Toontown
Philosopher
- Joined
- Jun 9, 2010
- Messages
- 6,595
At this point I say "what apparent fine tuning" and you tell me what plays second base.
No, I say "the apparent fine tuning you are in denial about".
The universe looks fine tuned, the universe looks designed so are you on the ID bandwagon?
No, as I just explained in my last post. No, as desperately as you want me to be on the ID bandwagon. No. Already explained repeatedly why not and how not. Read, not for buzzwords to isolate and highlight, but for comprehension. Read and acknowledge, or look increasingly like a troll. Those are your choices.
The inflationary multiverse with variable constants is not heresy. The hypothesis is quite reasonable, simply suggesting the universe may be bigger and more diverse than the part we can see now, as has repeatedly been the case at every stage of the learning process about the universe.
When it was suggested that Earth was but a cog in a solar system, there was outrage and calls to burn the heretic at the stake.

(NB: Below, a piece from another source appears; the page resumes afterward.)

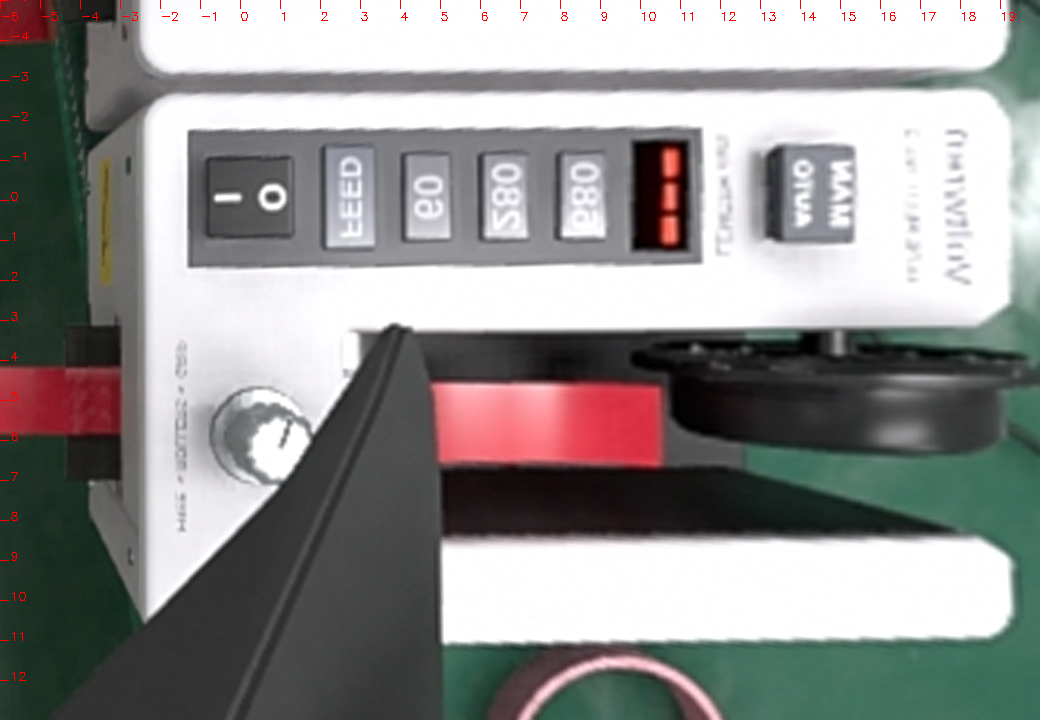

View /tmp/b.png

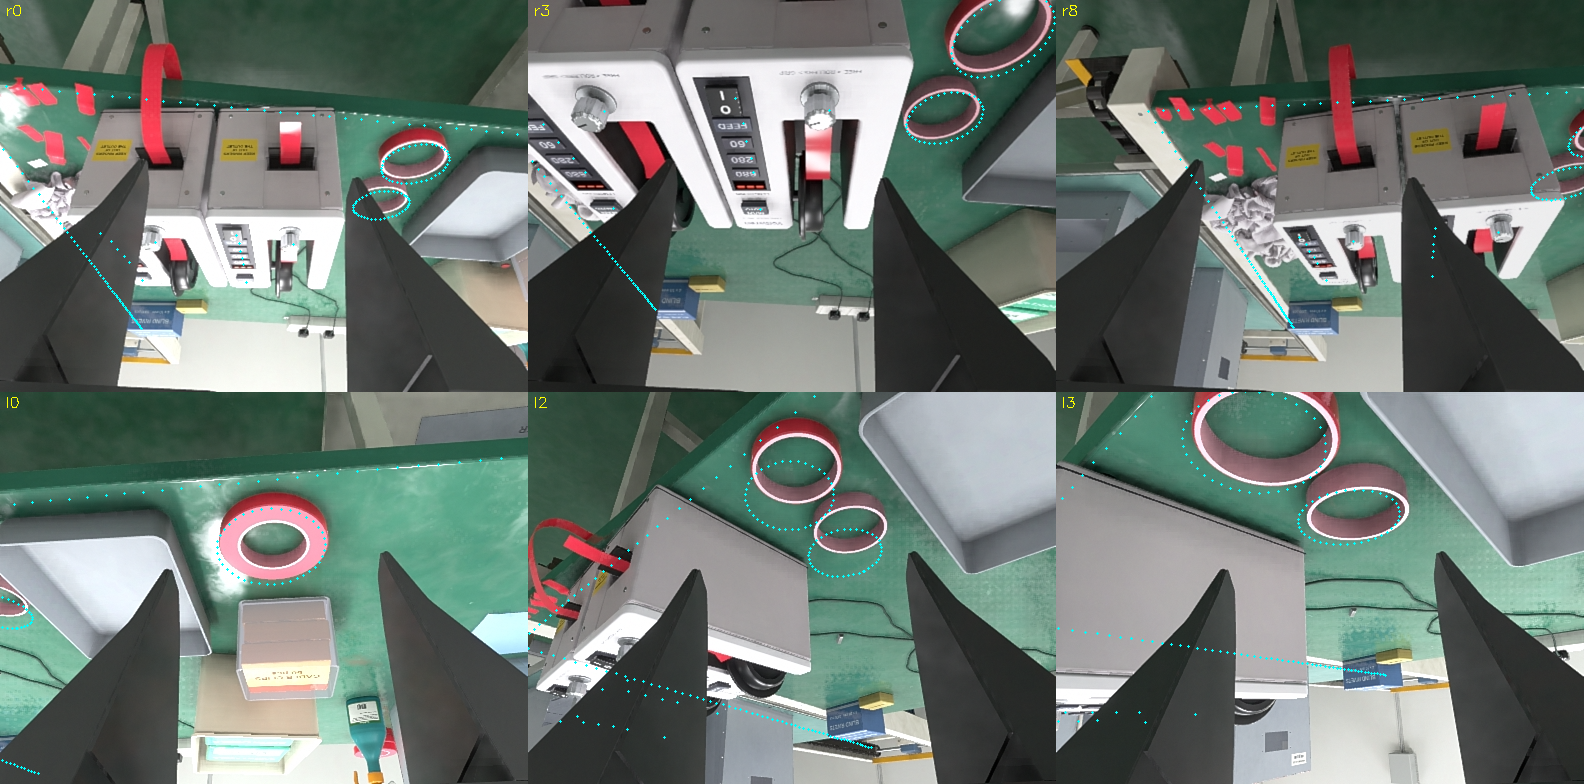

When the existence of the solar system was finally grudgingly accepted (but not before burning Giordano Bruno at the stake), many sullenly refused to consider or discuss the possible existence of other solar systems.
Then the existence of the galaxy was discovered, and once again, many sullenly refused to consider or discuss the possibility of other galaxies.
Then Edwin Hubble laughed derisively and pointed a big telescope at a tiny dark spot in the sky, and kept it pointed precisely at the spot until hundreds of galaxies appeared on a photographic plate, revealing what was hidden in the tiny speck of darkness.
At this point, the discerning reader should have no difficulty working out which bandwagon you're on. You're on the one that's been a dead bust all along.